Познание политической сферы продолжает и развивает эту тенденцию. Здесь также новое знание предстает как открытие группы законов новой области знания, казалось бы, не связанной с предыдущими сферами. Вместе с тем оно также имеет и ретроспективное значение. Более того, область этой ретроспективной ориентации здесь даже шире, чем при познании сферы социальной. Ибо познание политической сферы не только углубляет и конкретизирует понимание материально-производственной сферы (можно ли, например, всерьез браться за изучение современной экономики без понимания роли государства), но понимание сферы социальной. Так, само существование и функционирование общества в условиях классов могут быть поняты только при учете роли, функций политической системы этого общества.
И наконец, познание духовной сферы как бы венчает этот познавательный процесс. Здесь также наряду с открытием знания о новой сфере — духовной — делается шаг к более глубокому, теоретически конкретному постижению всех предыдущих сфер. Так, через изучение науки более глубоко понимается суть научно-технической революции, через понимание социально-психологических факторов — природа духовных моментов этнических общностей, через понимание идеологии — механизм действия политических институтов.

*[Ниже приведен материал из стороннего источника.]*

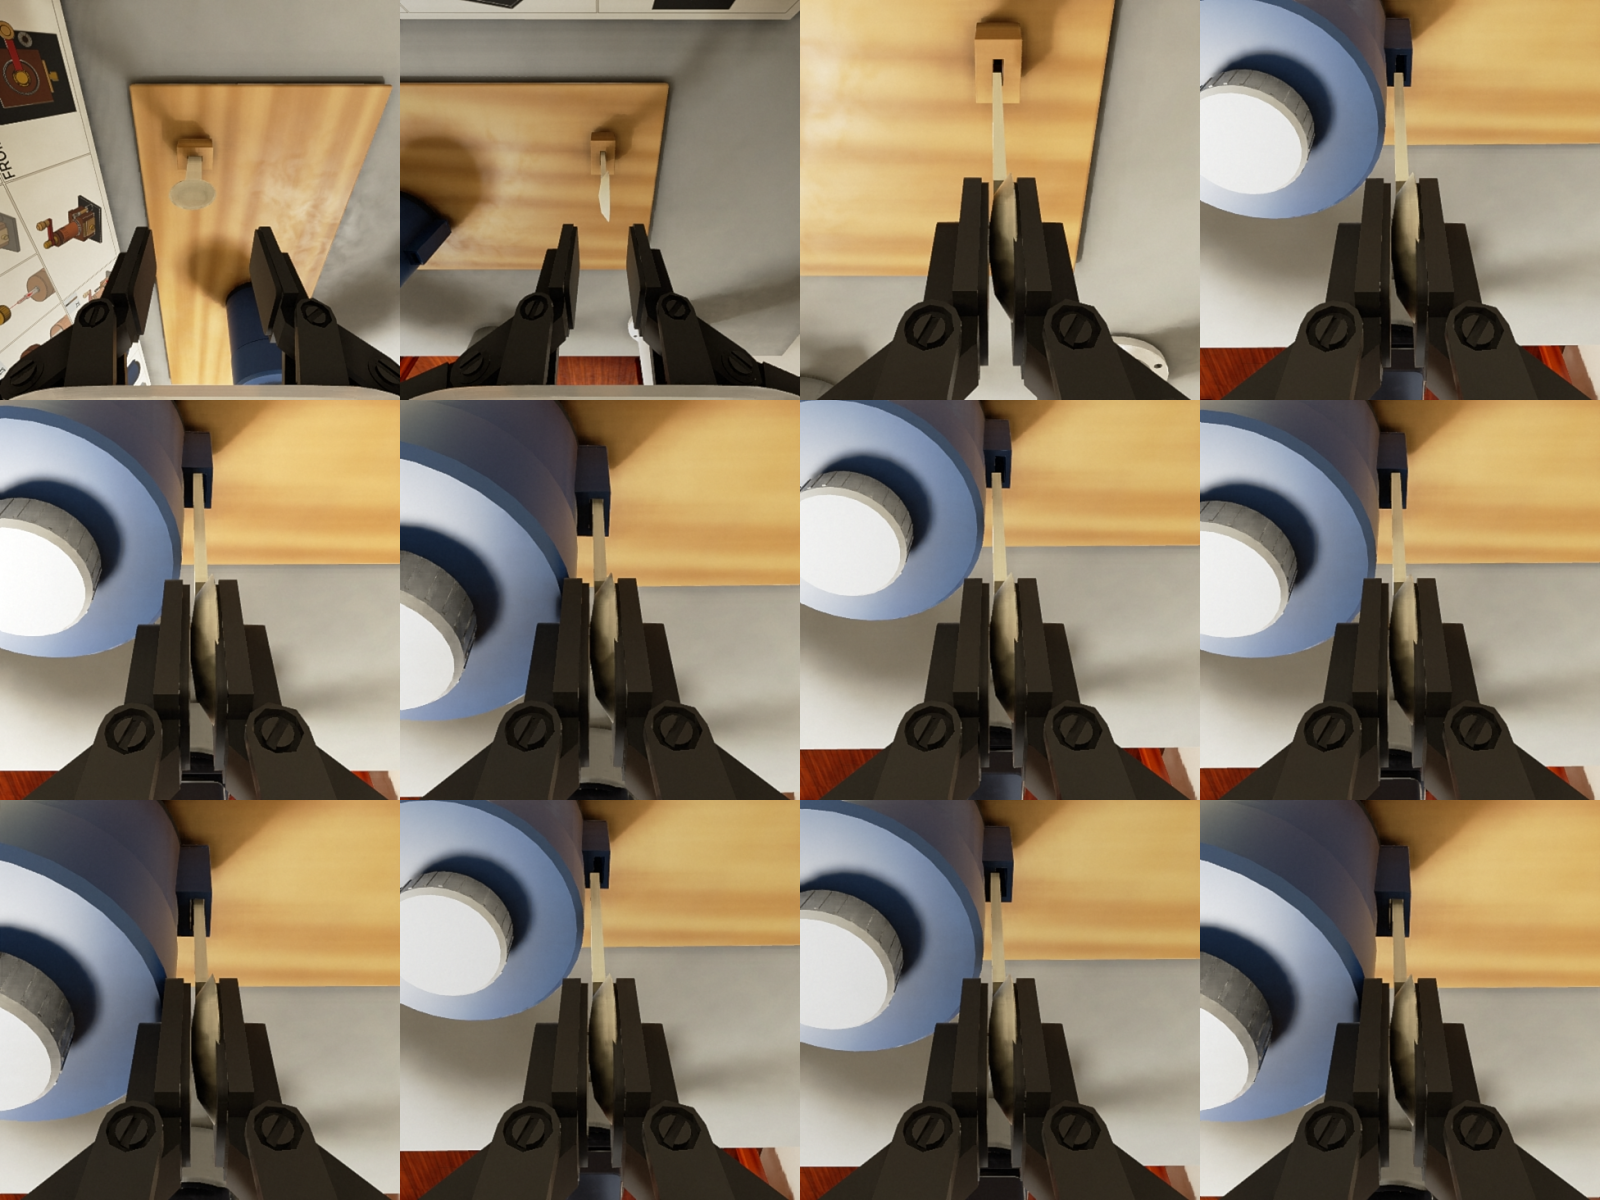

Таким образом, движение познания от одной сферы к другой — это не просто экстенсивное наращивание знания, «прикладывание» одного знания к другому. Нет, здесь налицо и непрерывное открытие новых законов, и в то же время непрерывное обогащение, конкретизация понимания законов сфер, выяапенных ранее. Это и есть своеобразный механизм движения от абстрактного к конкретному. Прекрасно выразил этот процесс Гегель. Он писал, что познание «начинается с простых определенностей, и последующие определенности становятся все богаче и конкретнее. Ибо результат содержит в себе свое начало, и дальнейшее движение этого начала обогатило его (начало) новой определенностью. Всеобщее составляет основу: поэтому поступательное движение не должно пониматься как течение от некоторого другого к некоторому другому. На каждой ступени дальнейшего определения всеобщее возвышает всю массу своего предыдущего содержания... уносит с собой все приобретенное и обогащается и сгущается внутри себя» [1].

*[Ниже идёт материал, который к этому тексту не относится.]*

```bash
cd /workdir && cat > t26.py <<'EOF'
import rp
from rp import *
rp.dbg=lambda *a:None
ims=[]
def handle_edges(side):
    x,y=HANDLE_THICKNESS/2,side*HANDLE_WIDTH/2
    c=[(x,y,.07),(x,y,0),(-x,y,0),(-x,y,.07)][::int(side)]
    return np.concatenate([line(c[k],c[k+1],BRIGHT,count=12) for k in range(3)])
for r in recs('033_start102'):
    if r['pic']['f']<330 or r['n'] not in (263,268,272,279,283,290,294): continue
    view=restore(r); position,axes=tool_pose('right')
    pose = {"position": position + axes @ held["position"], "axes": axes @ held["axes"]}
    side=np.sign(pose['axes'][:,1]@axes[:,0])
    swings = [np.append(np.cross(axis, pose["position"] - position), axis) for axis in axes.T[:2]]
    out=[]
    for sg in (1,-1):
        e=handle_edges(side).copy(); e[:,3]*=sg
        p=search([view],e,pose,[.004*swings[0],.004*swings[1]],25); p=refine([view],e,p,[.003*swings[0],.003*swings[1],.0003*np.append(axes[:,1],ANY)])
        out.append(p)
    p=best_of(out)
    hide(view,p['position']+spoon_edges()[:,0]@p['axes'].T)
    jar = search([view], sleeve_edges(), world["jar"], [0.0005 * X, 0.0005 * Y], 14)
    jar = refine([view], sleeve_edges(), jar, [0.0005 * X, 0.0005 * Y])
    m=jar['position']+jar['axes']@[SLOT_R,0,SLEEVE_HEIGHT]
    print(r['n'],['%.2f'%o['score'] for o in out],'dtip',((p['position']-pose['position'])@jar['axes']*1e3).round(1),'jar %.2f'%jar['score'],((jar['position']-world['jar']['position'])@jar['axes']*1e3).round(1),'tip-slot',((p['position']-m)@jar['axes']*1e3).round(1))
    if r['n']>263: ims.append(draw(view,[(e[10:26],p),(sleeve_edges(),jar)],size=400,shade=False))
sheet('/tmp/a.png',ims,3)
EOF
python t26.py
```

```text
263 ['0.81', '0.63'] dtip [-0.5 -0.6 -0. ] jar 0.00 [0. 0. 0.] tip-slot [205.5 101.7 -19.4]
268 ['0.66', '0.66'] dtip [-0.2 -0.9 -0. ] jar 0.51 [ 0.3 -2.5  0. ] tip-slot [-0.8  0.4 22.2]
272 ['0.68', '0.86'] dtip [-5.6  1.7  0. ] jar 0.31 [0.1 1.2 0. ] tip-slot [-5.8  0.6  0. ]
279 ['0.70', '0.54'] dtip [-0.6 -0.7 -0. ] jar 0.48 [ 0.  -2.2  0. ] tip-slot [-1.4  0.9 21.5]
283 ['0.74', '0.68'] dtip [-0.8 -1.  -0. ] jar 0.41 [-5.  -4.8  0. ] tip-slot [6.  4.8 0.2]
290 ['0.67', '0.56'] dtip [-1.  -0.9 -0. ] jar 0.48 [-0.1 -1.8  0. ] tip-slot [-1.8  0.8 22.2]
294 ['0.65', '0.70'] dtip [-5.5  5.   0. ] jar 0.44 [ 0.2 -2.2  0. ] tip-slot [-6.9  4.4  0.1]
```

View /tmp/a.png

1 Гегель Г. Наука логики. М., 1972. Т. 3. С. 306-307.
Мы перечислили далеко не все тенденции сфер общественной жизни. Думается, перспективно изучение тенденции взаимосвязи сфер с природой, когда выясняется, как по-разному раскрывается природа, природное в рамках каждой сферы.
Короче говоря, круг тенденций сфер общественной жизни далеко не исчерпан. Да мы и не стремились к полному реестру. Для нас важно отметить само наличие этой области взаимосвязей сфер, выявить некоторую плоскость жизни общества, которая, к сожалению, крайне мало исследована.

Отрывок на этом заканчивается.